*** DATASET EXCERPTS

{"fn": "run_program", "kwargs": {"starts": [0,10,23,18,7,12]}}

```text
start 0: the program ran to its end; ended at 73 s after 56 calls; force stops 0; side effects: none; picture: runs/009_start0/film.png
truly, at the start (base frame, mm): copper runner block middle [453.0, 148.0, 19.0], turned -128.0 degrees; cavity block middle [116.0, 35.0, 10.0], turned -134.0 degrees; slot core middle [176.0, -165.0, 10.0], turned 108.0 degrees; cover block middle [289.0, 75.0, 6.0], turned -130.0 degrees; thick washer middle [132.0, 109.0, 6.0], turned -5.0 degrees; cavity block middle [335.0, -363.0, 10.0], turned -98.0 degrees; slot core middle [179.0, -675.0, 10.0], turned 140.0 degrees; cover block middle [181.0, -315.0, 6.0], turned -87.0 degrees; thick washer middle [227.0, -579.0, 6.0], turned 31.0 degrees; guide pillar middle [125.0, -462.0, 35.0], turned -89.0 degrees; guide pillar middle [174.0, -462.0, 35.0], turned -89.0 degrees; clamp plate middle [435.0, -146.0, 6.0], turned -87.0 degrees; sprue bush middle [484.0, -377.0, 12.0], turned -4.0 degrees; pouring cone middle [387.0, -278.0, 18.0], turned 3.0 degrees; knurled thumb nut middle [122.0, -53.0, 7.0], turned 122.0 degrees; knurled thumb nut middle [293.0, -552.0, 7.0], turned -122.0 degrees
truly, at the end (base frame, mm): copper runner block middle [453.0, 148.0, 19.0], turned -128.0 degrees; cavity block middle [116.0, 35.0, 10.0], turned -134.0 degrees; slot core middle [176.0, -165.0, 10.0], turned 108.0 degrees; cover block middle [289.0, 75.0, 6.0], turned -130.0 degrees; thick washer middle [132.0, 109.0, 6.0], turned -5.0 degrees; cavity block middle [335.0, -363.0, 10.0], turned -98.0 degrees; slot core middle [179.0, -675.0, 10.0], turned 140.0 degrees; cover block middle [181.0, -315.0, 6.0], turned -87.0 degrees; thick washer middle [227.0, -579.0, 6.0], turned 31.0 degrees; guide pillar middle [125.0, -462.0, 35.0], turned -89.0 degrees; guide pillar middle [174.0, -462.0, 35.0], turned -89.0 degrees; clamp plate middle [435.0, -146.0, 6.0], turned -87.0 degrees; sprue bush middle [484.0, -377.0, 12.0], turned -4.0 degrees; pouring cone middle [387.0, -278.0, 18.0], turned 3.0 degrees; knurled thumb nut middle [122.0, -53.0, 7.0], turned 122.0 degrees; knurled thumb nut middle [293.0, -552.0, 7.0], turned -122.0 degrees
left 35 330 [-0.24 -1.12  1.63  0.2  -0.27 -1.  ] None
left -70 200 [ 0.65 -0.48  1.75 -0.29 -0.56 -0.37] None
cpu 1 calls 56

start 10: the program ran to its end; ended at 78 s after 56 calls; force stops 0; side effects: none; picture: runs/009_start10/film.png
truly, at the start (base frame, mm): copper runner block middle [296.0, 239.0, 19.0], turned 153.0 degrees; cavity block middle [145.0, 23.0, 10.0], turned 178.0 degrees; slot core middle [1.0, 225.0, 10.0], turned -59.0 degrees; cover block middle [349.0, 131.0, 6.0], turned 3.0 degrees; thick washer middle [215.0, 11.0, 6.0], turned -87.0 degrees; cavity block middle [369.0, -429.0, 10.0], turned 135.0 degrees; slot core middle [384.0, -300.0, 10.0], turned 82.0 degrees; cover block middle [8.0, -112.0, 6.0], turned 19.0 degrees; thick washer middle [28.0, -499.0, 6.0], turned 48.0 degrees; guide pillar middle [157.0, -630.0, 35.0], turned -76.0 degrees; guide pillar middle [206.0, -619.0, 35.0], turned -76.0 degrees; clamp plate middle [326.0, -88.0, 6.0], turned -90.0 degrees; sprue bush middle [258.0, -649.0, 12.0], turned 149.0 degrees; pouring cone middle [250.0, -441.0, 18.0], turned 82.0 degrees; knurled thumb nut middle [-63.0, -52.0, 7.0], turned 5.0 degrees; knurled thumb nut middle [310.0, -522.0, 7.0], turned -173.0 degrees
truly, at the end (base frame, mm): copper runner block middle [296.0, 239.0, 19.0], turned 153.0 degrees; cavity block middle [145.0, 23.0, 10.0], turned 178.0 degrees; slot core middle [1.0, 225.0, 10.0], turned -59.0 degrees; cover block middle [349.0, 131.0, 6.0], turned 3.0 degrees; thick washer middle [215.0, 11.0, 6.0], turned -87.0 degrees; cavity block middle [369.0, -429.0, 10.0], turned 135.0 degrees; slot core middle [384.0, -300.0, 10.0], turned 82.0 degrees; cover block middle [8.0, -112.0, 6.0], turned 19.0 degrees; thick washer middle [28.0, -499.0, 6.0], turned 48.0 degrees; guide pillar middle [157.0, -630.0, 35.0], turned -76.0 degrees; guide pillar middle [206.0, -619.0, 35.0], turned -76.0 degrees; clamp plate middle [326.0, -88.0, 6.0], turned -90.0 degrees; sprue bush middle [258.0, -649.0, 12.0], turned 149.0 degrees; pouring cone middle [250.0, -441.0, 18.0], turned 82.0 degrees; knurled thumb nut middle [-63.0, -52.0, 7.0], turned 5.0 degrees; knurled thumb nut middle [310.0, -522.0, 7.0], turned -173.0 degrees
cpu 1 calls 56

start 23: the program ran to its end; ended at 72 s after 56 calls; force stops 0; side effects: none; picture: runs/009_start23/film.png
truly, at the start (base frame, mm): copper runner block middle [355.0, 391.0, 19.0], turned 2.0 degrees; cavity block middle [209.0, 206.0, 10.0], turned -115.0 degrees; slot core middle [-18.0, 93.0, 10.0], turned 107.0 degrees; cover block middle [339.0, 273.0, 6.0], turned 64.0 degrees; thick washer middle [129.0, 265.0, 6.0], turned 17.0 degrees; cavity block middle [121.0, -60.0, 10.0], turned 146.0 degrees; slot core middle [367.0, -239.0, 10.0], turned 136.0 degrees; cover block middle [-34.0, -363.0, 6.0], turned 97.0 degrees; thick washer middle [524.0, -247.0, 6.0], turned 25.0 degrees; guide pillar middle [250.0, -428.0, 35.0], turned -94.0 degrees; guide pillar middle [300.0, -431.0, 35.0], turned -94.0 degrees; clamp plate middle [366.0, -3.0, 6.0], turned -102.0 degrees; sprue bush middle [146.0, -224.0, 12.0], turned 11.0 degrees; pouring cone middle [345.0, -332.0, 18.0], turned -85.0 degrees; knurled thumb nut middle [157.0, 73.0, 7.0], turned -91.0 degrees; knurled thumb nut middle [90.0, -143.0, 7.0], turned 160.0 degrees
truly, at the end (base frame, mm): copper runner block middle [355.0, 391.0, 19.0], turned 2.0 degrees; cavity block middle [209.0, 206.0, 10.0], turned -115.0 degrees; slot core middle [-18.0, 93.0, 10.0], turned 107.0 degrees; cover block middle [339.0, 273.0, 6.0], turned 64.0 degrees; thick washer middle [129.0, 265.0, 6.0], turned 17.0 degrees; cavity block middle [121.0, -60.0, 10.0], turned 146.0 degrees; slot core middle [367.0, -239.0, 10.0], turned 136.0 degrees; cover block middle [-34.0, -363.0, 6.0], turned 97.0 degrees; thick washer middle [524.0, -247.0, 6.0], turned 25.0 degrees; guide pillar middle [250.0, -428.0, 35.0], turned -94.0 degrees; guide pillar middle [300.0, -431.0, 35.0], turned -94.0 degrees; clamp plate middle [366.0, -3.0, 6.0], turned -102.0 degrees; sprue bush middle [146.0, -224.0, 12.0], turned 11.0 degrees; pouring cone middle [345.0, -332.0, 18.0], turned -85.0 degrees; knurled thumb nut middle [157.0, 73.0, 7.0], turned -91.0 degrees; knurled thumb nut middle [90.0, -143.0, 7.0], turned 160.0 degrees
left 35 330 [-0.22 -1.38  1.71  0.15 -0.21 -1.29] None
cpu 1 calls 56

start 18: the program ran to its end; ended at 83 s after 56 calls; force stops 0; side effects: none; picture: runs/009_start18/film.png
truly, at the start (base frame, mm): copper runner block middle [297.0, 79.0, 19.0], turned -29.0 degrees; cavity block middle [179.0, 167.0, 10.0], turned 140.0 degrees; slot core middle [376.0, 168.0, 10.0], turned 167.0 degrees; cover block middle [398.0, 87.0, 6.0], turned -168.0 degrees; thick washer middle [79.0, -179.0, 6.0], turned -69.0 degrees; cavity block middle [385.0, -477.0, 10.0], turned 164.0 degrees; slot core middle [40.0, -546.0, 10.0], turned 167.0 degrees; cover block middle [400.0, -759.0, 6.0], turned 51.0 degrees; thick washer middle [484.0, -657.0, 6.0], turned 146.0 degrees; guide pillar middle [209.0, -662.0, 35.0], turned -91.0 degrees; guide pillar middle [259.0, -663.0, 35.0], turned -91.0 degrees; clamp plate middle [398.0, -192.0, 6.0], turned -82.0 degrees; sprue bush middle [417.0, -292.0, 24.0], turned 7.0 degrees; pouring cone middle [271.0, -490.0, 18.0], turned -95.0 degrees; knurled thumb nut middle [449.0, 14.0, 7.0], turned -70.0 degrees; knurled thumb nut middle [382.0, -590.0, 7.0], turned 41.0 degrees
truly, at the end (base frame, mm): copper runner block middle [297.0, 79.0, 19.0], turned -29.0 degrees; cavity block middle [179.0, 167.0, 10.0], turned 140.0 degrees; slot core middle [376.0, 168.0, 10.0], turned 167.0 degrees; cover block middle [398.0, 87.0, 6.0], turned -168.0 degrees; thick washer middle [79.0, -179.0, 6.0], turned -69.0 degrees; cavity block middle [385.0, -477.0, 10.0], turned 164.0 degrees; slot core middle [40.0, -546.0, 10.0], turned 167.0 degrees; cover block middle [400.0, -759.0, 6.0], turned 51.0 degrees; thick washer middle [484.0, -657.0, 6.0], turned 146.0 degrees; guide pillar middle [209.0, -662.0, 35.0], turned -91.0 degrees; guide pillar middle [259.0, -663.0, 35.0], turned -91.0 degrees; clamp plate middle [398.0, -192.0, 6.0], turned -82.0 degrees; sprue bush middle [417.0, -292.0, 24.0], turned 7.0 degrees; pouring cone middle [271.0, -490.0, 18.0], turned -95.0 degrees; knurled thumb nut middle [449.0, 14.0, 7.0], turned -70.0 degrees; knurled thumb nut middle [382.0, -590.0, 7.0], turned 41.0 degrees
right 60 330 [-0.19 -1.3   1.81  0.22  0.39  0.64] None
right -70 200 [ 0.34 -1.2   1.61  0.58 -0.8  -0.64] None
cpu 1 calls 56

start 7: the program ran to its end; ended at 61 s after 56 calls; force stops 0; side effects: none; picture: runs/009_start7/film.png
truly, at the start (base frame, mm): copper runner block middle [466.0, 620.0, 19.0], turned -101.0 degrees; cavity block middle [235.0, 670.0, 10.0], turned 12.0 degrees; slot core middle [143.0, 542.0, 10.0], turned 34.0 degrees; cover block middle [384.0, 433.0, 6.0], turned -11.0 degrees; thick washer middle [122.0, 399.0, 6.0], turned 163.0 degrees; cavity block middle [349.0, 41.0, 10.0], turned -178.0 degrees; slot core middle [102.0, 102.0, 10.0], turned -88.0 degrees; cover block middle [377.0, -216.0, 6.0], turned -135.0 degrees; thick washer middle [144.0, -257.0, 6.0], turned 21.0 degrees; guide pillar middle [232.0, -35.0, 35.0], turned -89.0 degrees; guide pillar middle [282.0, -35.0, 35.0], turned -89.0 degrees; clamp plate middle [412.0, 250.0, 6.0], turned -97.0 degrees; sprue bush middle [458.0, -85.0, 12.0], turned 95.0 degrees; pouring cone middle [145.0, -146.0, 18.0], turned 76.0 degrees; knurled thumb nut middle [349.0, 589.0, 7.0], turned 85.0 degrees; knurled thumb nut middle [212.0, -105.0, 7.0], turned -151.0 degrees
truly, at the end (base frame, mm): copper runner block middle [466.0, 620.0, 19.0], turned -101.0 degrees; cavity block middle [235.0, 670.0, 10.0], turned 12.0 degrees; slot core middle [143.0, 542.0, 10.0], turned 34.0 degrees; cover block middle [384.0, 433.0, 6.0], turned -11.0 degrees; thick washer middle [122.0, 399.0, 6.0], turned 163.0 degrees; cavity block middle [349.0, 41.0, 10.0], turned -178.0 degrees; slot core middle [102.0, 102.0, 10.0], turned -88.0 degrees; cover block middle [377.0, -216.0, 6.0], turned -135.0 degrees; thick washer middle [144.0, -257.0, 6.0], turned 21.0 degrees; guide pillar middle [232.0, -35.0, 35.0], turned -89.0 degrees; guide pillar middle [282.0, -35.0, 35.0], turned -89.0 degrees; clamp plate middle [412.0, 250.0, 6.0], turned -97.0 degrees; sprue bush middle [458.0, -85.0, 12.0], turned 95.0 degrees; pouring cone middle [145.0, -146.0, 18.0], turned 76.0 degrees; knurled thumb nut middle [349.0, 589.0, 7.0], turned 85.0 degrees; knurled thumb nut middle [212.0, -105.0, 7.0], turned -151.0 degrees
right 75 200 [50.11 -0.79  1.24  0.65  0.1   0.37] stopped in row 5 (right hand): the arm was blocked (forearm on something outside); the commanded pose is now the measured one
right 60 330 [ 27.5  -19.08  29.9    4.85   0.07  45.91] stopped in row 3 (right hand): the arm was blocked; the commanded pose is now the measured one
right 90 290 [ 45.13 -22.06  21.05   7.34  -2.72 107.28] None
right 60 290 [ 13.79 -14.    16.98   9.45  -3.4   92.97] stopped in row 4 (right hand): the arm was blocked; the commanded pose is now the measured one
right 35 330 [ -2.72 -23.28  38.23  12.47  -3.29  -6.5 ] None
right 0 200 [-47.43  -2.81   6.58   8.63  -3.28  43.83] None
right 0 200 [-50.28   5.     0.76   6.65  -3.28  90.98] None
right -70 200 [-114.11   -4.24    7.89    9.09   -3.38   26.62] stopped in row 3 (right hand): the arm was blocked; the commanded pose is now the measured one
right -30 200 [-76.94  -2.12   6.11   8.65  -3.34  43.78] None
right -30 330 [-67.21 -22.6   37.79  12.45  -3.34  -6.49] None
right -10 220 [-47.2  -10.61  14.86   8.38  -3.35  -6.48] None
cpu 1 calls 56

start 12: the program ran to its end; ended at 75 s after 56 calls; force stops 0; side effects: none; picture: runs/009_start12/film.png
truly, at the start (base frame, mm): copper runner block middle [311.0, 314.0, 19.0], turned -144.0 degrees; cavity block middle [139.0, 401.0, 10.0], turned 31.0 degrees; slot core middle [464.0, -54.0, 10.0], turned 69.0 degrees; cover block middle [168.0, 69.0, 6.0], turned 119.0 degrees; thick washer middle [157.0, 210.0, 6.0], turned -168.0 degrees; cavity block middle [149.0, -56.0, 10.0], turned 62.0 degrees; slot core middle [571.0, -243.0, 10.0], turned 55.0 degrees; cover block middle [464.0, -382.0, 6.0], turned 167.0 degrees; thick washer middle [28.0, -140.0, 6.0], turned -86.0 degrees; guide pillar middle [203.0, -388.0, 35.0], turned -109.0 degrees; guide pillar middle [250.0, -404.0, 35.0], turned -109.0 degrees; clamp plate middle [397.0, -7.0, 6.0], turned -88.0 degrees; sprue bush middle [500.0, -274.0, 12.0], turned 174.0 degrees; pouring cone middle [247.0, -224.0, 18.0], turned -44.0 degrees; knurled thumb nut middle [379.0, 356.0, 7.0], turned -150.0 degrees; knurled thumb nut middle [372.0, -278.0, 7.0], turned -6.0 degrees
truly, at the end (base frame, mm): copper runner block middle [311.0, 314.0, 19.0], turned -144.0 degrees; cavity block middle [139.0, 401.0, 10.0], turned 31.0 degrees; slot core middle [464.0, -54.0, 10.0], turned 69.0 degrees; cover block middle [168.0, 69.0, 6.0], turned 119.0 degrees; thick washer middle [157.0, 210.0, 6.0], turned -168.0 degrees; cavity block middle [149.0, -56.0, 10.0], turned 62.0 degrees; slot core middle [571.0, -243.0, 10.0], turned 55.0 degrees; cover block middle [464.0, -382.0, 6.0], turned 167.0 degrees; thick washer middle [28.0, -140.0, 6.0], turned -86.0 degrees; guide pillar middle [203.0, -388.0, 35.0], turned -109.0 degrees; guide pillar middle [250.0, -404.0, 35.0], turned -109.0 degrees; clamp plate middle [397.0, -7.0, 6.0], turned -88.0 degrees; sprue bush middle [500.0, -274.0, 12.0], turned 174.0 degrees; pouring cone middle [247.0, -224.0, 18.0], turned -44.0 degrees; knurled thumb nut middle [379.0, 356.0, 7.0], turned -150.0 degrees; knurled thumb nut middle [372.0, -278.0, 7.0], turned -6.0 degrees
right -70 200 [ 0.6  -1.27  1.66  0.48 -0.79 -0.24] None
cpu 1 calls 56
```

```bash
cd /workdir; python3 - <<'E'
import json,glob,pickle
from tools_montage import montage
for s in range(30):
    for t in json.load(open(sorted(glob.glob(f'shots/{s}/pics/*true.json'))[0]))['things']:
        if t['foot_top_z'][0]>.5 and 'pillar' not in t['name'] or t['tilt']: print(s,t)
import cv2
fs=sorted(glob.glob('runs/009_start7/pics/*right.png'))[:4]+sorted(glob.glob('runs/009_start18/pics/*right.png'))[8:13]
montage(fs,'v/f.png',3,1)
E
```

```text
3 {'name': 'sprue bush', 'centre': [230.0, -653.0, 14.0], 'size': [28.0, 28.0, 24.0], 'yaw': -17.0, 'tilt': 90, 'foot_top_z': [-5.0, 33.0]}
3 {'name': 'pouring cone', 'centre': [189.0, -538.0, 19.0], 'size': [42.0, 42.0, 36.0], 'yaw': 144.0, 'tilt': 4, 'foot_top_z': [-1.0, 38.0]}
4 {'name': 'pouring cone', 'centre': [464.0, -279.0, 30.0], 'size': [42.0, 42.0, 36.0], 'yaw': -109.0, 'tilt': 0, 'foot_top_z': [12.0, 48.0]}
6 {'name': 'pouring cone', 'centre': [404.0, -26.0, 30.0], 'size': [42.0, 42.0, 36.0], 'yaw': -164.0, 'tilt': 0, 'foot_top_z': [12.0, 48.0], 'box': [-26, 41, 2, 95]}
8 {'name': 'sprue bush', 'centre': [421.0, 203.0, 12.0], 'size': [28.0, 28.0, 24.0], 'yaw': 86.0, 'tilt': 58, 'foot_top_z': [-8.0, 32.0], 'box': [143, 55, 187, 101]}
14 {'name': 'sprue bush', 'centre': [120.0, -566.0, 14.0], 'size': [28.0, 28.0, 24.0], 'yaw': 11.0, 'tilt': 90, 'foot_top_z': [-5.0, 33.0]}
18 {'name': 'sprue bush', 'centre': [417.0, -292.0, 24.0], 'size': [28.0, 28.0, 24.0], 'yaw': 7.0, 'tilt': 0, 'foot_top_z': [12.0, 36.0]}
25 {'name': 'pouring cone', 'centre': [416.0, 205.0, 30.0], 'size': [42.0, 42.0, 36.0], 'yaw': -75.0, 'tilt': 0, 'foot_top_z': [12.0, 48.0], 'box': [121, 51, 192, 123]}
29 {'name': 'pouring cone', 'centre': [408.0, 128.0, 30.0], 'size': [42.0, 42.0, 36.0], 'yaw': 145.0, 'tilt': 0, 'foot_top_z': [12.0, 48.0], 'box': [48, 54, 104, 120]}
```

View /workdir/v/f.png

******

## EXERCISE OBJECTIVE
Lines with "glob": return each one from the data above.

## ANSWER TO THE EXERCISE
import json,glob,pickle
    for t in json.load(open(sorted(glob.glob(f'shots/{s}/pics/*true.json'))[0]))['things']:
fs=sorted(glob.glob('runs/009_start7/pics/*right.png'))[:4]+sorted(glob.glob('runs/009_start18/pics/*right.png'))[8:13]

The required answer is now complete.